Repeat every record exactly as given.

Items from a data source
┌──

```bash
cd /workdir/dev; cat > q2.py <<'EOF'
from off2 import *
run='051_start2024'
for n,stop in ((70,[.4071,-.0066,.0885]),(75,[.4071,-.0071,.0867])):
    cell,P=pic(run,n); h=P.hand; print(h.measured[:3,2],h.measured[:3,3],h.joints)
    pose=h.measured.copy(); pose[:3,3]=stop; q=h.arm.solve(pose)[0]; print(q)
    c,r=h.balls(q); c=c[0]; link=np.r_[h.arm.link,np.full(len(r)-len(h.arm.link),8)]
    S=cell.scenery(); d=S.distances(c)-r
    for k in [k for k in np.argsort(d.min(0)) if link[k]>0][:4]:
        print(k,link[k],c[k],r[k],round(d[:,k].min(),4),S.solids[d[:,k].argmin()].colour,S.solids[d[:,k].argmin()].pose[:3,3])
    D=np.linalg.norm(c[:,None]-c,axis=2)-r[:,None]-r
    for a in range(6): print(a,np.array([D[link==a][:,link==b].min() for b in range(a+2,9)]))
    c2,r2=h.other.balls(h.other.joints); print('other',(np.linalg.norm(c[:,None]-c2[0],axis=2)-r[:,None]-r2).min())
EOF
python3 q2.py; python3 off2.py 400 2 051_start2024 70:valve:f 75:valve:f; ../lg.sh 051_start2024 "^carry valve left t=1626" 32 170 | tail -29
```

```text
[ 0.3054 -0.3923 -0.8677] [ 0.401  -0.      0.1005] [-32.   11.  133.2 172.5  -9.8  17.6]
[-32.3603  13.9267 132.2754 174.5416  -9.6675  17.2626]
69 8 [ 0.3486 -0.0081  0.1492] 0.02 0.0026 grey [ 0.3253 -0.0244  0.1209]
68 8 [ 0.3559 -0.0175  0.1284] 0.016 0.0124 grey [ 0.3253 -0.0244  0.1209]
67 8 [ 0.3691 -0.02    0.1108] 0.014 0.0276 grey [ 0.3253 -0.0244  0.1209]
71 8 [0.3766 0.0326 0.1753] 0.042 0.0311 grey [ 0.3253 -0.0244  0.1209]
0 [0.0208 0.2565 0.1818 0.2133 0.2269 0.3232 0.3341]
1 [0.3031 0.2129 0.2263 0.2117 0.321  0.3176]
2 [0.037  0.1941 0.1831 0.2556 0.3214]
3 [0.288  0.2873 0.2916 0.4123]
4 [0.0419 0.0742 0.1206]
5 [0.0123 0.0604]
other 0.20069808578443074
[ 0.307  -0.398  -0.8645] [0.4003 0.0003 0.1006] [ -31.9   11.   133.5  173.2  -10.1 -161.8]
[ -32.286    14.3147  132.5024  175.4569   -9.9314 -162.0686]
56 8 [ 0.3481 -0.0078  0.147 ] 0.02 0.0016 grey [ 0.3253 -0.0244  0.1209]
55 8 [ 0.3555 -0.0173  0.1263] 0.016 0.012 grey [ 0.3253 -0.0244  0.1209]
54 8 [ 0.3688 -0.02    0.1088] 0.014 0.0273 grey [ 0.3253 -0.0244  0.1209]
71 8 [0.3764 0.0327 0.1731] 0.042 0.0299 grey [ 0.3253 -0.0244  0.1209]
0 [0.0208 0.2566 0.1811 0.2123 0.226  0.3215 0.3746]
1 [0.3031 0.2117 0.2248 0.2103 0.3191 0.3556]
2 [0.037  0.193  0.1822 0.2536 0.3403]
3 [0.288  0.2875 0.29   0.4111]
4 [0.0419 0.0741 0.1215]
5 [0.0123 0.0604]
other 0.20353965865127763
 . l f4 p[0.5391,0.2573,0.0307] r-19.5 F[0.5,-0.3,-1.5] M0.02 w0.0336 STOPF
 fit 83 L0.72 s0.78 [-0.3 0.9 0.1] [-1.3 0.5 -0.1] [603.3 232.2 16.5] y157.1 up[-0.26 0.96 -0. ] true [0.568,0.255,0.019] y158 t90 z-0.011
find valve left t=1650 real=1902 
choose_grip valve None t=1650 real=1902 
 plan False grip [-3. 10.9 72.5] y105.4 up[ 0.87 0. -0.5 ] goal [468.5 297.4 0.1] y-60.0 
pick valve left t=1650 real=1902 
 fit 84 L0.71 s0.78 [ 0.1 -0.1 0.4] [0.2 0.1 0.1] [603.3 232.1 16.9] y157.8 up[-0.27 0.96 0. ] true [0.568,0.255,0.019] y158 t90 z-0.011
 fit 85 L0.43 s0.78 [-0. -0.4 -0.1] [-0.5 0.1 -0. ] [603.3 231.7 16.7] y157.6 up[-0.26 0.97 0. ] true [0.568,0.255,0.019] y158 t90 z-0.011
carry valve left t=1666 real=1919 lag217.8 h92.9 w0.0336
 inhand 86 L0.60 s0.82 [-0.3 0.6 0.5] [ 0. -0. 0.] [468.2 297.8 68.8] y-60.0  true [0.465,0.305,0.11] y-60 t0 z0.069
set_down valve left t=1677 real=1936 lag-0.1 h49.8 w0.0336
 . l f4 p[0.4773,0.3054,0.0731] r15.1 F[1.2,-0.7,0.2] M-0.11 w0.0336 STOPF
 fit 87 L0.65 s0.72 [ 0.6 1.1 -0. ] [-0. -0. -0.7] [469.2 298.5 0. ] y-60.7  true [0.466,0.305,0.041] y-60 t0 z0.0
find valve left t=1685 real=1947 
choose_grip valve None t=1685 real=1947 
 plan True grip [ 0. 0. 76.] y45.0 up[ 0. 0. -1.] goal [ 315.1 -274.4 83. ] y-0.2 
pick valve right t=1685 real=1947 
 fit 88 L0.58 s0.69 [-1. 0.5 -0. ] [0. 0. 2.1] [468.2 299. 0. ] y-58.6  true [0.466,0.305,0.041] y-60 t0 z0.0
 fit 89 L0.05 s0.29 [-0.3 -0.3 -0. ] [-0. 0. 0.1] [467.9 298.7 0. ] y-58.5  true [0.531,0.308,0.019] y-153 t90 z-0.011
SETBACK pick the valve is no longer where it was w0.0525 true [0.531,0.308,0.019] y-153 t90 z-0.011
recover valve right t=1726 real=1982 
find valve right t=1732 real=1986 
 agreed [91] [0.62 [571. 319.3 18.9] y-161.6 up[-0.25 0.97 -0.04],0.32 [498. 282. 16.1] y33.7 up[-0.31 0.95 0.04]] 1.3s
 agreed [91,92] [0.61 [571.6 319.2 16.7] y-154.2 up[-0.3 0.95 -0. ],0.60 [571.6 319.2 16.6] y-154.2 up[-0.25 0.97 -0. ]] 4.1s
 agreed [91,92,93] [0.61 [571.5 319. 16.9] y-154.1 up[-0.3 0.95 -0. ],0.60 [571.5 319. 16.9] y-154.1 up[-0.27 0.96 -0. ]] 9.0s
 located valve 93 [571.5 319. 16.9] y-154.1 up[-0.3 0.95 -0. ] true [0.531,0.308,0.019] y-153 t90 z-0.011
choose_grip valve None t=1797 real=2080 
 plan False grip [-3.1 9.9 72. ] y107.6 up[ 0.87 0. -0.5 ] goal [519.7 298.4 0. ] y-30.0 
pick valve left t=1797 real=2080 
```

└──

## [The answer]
```bash
cd /workdir/dev; cat > q2.py <<'EOF'
from off2 import *
run='051_start2024'
for n,stop in ((70,[.4071,-.0066,.0885]),(75,[.4071,-.0071,.0867])):
    cell,P=pic(run,n); h=P.hand; print(h.measured[:3,2],h.measured[:3,3],h.joints)
    pose=h.measured.copy(); pose[:3,3]=stop; q=h.arm.solve(pose)[0]; print(q)
    c,r=h.balls(q); c=c[0]; link=np.r_[h.arm.link,np.full(len(r)-len(h.arm.link),8)]
    S=cell.scenery(); d=S.distances(c)-r
    for k in [k for k in np.argsort(d.min(0)) if link[k]>0][:4]:
        print(k,link[k],c[k],r[k],round(d[:,k].min(),4),S.solids[d[:,k].argmin()].colour,S.solids[d[:,k].argmin()].pose[:3,3])
    D=np.linalg.norm(c[:,None]-c,axis=2)-r[:,None]-r
    for a in range(6): print(a,np.array([D[link==a][:,link==b].min() for b in range(a+2,9)]))
    c2,r2=h.other.balls(h.other.joints); print('other',(np.linalg.norm(c[:,None]-c2[0],axis=2)-r[:,None]-r2).min())
EOF
python3 q2.py; python3 off2.py 400 2 051_start2024 70:valve:f 75:valve:f; ../lg.sh 051_start2024 "^carry valve left t=1626" 32 170 | tail -29
```

```text
[ 0.3054 -0.3923 -0.8677] [ 0.401  -0.      0.1005] [-32.   11.  133.2 172.5  -9.8  17.6]
[-32.3603  13.9267 132.2754 174.5416  -9.6675  17.2626]
69 8 [ 0.3486 -0.0081  0.1492] 0.02 0.0026 grey [ 0.3253 -0.0244  0.1209]
68 8 [ 0.3559 -0.0175  0.1284] 0.016 0.0124 grey [ 0.3253 -0.0244  0.1209]
67 8 [ 0.3691 -0.02    0.1108] 0.014 0.0276 grey [ 0.3253 -0.0244  0.1209]
71 8 [0.3766 0.0326 0.1753] 0.042 0.0311 grey [ 0.3253 -0.0244  0.1209]
0 [0.0208 0.2565 0.1818 0.2133 0.2269 0.3232 0.3341]
1 [0.3031 0.2129 0.2263 0.2117 0.321  0.3176]
2 [0.037  0.1941 0.1831 0.2556 0.3214]
3 [0.288  0.2873 0.2916 0.4123]
4 [0.0419 0.0742 0.1206]
5 [0.0123 0.0604]
other 0.20069808578443074
[ 0.307  -0.398  -0.8645] [0.4003 0.0003 0.1006] [ -31.9   11.   133.5  173.2  -10.1 -161.8]
[ -32.286    14.3147  132.5024  175.4569   -9.9314 -162.0686]
56 8 [ 0.3481 -0.0078  0.147 ] 0.02 0.0016 grey [ 0.3253 -0.0244  0.1209]
55 8 [ 0.3555 -0.0173  0.1263] 0.016 0.012 grey [ 0.3253 -0.0244  0.1209]
54 8 [ 0.3688 -0.02    0.1088] 0.014 0.0273 grey [ 0.3253 -0.0244  0.1209]
71 8 [0.3764 0.0327 0.1731] 0.042 0.0299 grey [ 0.3253 -0.0244  0.1209]
0 [0.0208 0.2566 0.1811 0.2123 0.226  0.3215 0.3746]
1 [0.3031 0.2117 0.2248 0.2103 0.3191 0.3556]
2 [0.037  0.193  0.1822 0.2536 0.3403]
3 [0.288  0.2875 0.29   0.4111]
4 [0.0419 0.0741 0.1215]
5 [0.0123 0.0604]
other 0.20353965865127763
 . l f4 p[0.5391,0.2573,0.0307] r-19.5 F[0.5,-0.3,-1.5] M0.02 w0.0336 STOPF
 fit 83 L0.72 s0.78 [-0.3 0.9 0.1] [-1.3 0.5 -0.1] [603.3 232.2 16.5] y157.1 up[-0.26 0.96 -0. ] true [0.568,0.255,0.019] y158 t90 z-0.011
find valve left t=1650 real=1902 
choose_grip valve None t=1650 real=1902 
 plan False grip [-3. 10.9 72.5] y105.4 up[ 0.87 0. -0.5 ] goal [468.5 297.4 0.1] y-60.0 
pick valve left t=1650 real=1902 
 fit 84 L0.71 s0.78 [ 0.1 -0.1 0.4] [0.2 0.1 0.1] [603.3 232.1 16.9] y157.8 up[-0.27 0.96 0. ] true [0.568,0.255,0.019] y158 t90 z-0.011
 fit 85 L0.43 s0.78 [-0. -0.4 -0.1] [-0.5 0.1 -0. ] [603.3 231.7 16.7] y157.6 up[-0.26 0.97 0. ] true [0.568,0.255,0.019] y158 t90 z-0.011
carry valve left t=1666 real=1919 lag217.8 h92.9 w0.0336
 inhand 86 L0.60 s0.82 [-0.3 0.6 0.5] [ 0. -0. 0.] [468.2 297.8 68.8] y-60.0  true [0.465,0.305,0.11] y-60 t0 z0.069
set_down valve left t=1677 real=1936 lag-0.1 h49.8 w0.0336
 . l f4 p[0.4773,0.3054,0.0731] r15.1 F[1.2,-0.7,0.2] M-0.11 w0.0336 STOPF
 fit 87 L0.65 s0.72 [ 0.6 1.1 -0. ] [-0. -0. -0.7] [469.2 298.5 0. ] y-60.7  true [0.466,0.305,0.041] y-60 t0 z0.0
find valve left t=1685 real=1947 
choose_grip valve None t=1685 real=1947 
 plan True grip [ 0. 0. 76.] y45.0 up[ 0. 0. -1.] goal [ 315.1 -274.4 83. ] y-0.2 
pick valve right t=1685 real=1947 
 fit 88 L0.58 s0.69 [-1. 0.5 -0. ] [0. 0. 2.1] [468.2 299. 0. ] y-58.6  true [0.466,0.305,0.041] y-60 t0 z0.0
 fit 89 L0.05 s0.29 [-0.3 -0.3 -0. ] [-0. 0. 0.1] [467.9 298.7 0. ] y-58.5  true [0.531,0.308,0.019] y-153 t90 z-0.011
SETBACK pick the valve is no longer where it was w0.0525 true [0.531,0.308,0.019] y-153 t90 z-0.011
recover valve right t=1726 real=1982 
find valve right t=1732 real=1986 
 agreed [91] [0.62 [571. 319.3 18.9] y-161.6 up[-0.25 0.97 -0.04],0.32 [498. 282. 16.1] y33.7 up[-0.31 0.95 0.04]] 1.3s
 agreed [91,92] [0.61 [571.6 319.2 16.7] y-154.2 up[-0.3 0.95 -0. ],0.60 [571.6 319.2 16.6] y-154.2 up[-0.25 0.97 -0. ]] 4.1s
 agreed [91,92,93] [0.61 [571.5 319. 16.9] y-154.1 up[-0.3 0.95 -0. ],0.60 [571.5 319. 16.9] y-154.1 up[-0.27 0.96 -0. ]] 9.0s
 located valve 93 [571.5 319. 16.9] y-154.1 up[-0.3 0.95 -0. ] true [0.531,0.308,0.019] y-153 t90 z-0.011
choose_grip valve None t=1797 real=2080 
 plan False grip [-3.1 9.9 72. ] y107.6 up[ 0.87 0. -0.5 ] goal [519.7 298.4 0. ] y-30.0 
pick valve left t=1797 real=2080 
```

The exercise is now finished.